I want to make one thing clear about the scope of this story: the supporting characters — Belly's mother, Susannah, Belly's friend Taylor — exist as sketches, not portraits. They serve the central emotional arc and don't much exceed it. The love triangle resolves along lines you'll likely predict by the halfway mark. If you need surprise from your plots, this isn't where you'll find it. Han's gift is emotional precision, not narrative trickery. She writes the feeling of wanting someone who won't look at you the way you need, and she writes it so accurately it's almost uncomfortable.
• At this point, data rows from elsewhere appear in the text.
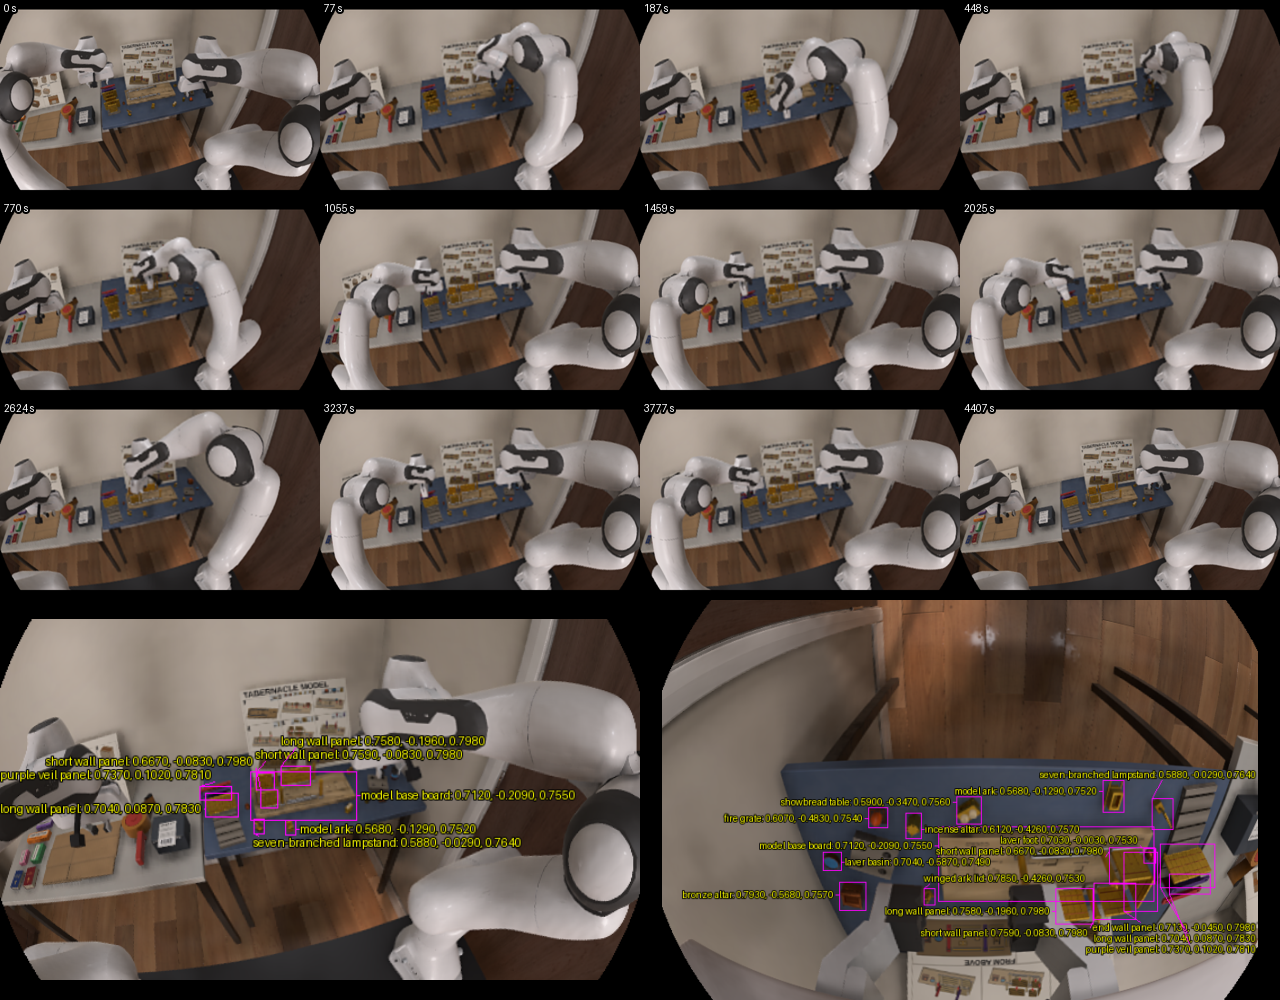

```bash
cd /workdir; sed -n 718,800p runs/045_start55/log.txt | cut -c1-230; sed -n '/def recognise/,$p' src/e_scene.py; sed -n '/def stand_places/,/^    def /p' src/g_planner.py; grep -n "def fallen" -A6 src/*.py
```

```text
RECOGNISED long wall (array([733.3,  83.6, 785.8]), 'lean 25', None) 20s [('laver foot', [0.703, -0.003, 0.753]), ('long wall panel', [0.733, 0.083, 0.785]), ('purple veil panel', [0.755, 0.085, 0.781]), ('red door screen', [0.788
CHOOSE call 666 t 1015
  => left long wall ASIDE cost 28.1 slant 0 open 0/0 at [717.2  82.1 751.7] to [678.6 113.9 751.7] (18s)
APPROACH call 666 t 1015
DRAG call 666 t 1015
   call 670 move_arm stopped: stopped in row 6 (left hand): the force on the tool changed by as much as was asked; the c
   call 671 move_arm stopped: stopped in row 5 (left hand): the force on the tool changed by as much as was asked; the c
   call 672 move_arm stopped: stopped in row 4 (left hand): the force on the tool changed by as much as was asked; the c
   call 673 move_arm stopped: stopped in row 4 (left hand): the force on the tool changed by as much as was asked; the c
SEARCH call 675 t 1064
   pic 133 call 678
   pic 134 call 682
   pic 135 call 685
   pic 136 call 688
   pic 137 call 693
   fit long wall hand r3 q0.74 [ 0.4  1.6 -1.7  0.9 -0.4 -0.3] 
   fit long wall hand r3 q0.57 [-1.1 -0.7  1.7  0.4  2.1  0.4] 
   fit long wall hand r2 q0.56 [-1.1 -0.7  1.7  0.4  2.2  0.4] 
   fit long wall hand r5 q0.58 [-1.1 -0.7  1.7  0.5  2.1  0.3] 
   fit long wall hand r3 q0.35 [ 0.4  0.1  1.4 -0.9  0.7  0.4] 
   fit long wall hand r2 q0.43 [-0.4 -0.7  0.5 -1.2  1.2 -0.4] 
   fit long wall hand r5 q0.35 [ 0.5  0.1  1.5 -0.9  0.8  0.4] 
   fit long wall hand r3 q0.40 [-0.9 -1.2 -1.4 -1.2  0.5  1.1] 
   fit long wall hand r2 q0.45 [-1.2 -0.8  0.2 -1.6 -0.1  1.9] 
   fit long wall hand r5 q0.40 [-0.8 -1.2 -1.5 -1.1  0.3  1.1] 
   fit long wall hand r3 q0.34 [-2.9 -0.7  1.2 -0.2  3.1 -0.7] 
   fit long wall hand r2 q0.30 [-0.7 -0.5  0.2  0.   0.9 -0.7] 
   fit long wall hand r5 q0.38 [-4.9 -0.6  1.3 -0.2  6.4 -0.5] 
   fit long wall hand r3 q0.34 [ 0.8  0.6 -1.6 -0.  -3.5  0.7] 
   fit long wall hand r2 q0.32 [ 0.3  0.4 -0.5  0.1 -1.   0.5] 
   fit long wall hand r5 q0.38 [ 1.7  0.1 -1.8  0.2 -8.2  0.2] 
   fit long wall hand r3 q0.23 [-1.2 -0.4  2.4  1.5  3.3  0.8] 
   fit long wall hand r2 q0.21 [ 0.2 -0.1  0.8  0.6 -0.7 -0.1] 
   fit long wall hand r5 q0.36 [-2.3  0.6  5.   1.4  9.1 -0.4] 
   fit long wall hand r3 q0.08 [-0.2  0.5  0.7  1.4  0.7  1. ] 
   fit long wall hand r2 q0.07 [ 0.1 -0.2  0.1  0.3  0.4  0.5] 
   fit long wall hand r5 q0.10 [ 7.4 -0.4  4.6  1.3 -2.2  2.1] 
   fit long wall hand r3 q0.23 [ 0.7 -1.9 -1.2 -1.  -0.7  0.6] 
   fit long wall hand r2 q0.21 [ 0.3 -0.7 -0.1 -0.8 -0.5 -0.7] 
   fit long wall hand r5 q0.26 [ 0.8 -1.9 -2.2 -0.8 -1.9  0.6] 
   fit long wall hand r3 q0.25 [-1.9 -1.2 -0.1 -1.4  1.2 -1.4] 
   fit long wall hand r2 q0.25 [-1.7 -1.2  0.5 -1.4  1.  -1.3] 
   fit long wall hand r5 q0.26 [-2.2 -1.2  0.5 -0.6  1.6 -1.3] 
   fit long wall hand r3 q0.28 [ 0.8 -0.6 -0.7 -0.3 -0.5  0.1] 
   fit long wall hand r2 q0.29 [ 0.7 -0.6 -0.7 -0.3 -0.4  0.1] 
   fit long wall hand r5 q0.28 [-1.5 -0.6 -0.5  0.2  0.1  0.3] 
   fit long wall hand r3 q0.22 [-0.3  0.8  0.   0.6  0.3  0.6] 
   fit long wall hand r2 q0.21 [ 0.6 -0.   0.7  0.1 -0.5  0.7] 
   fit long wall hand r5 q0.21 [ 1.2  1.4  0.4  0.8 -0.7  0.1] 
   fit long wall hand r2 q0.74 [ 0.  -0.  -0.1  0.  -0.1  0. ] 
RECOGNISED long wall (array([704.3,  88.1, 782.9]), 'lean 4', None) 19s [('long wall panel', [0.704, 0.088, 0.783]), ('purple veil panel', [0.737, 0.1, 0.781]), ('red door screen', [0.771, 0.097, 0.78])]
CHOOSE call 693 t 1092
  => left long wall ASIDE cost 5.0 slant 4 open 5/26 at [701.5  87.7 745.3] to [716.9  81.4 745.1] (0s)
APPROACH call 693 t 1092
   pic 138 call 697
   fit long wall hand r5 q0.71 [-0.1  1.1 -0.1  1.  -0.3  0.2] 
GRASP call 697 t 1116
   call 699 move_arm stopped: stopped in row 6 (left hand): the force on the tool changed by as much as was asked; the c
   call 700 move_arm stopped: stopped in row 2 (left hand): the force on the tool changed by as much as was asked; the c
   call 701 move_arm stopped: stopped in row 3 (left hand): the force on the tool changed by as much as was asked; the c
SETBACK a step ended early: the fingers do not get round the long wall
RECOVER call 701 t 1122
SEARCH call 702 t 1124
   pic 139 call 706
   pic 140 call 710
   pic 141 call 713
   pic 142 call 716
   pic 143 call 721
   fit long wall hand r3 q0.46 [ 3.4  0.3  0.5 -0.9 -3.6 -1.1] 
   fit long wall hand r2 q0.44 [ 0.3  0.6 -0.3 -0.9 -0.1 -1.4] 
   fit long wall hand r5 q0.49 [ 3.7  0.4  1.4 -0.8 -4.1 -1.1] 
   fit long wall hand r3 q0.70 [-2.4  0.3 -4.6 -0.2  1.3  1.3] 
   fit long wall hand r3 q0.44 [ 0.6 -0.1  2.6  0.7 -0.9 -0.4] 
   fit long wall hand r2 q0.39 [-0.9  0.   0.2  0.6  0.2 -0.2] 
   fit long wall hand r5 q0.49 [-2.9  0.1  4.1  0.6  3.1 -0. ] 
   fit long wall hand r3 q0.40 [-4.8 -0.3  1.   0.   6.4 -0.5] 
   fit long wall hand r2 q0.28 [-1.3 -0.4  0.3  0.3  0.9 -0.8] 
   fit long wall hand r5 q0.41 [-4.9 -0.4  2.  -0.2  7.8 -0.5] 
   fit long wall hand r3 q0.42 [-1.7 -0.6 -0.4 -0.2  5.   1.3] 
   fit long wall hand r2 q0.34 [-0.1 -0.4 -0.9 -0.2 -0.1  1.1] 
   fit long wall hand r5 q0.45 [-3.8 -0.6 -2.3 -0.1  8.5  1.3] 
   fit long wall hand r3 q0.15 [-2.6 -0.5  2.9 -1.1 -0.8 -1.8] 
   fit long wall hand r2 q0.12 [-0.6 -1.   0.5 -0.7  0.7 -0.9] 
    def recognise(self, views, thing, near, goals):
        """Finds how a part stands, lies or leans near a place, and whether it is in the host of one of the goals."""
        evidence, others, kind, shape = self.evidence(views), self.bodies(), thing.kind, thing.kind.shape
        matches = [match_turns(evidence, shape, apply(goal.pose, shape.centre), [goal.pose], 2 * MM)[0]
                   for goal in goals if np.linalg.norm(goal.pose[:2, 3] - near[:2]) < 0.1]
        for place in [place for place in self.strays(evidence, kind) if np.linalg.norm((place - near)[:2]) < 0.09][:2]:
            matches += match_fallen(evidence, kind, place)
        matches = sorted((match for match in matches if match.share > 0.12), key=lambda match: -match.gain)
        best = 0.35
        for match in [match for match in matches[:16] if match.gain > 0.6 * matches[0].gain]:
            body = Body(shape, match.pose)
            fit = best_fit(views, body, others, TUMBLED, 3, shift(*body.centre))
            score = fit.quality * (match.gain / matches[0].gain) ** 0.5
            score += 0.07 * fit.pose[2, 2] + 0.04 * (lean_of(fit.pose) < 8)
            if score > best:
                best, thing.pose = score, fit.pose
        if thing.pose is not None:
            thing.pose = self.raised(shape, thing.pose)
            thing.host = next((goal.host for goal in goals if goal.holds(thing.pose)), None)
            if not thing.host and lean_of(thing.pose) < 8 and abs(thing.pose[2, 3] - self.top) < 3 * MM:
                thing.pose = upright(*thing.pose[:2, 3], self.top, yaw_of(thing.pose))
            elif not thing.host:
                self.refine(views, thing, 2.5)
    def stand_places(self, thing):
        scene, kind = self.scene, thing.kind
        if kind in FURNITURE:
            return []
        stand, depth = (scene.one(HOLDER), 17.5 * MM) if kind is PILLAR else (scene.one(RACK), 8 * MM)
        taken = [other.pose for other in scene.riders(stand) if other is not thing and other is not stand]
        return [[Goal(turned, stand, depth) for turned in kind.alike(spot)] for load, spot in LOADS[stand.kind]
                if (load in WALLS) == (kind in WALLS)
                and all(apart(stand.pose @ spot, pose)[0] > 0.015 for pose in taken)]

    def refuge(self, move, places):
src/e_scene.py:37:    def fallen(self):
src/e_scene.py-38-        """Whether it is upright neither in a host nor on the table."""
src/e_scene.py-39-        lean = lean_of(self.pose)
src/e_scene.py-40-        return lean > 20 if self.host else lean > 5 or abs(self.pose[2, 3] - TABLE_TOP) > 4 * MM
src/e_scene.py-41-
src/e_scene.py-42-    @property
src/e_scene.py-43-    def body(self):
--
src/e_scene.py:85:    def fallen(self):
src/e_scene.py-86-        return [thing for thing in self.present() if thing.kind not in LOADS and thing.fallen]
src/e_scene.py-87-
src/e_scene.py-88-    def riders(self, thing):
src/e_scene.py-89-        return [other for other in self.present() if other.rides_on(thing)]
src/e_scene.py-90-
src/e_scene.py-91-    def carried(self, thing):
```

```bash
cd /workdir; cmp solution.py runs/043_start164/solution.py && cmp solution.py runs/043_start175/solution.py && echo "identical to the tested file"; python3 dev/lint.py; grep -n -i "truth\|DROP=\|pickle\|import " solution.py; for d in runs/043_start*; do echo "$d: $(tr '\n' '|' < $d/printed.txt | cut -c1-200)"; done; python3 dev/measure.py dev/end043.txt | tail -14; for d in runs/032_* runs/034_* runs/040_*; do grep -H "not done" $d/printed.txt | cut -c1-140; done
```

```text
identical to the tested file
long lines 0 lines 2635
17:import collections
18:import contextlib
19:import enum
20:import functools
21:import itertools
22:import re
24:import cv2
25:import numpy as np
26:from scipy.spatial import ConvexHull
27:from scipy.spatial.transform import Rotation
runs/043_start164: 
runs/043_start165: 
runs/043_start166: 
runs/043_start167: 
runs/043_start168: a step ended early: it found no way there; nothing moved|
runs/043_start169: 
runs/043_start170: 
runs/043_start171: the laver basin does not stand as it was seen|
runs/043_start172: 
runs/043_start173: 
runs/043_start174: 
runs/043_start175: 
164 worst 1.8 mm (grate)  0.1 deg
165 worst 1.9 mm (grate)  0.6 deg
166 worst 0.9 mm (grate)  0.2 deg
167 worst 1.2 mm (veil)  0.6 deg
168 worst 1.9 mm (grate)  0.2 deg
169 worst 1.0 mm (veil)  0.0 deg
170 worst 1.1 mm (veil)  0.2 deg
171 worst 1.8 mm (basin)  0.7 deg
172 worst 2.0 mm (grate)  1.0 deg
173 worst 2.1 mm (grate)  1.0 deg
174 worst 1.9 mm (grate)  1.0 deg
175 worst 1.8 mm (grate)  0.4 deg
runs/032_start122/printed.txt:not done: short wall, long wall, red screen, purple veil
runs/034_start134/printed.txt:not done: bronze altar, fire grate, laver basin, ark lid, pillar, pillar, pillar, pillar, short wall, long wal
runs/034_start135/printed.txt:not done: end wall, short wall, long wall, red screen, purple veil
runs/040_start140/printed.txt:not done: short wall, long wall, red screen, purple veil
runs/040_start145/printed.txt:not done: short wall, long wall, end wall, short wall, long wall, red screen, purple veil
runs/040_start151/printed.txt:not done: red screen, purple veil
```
Han was doing something similar, if rawer, all the way back in Shug — worth a listen if you want to hear where that emotional precision came from before the beach houses and the love triangles.There's a literary term I keep thinking about with this book: mono no aware — the Japanese concept of the bittersweet awareness of impermanence. Han probably wasn't thinking about it consciously, but the entire novel lives in that space. Every sunny scene carries the weight of its own ending. Landa's voice makes that weight audible.
Who Should Listen (And Who Should Skip)
If you want a quiet, emotionally precise YA listen — especially in German — and you're willing to sit with a slow-burn summer pace, this one's yours. Skip it if you need plot twists to stay engaged or if love triangles make you itch; Han isn't interested in surprising you, she's interested in making you feel something you'd rather not remember feeling.
This is not a multitasking listen. The emotional payoffs are quiet — a shift in tone, a pause that lasts a beat too long, the way Belly's voice changes when she talks about Conrad versus when she talks to him. You'll miss those details with half your attention on traffic or dishes. Give it a quiet afternoon, or at least a focused commute, and it repays you.
The book ends with clear setup for the next installment, so expect to want the sequel. That's not a flaw — it's Han knowing exactly how summer works. It always ends before you're ready.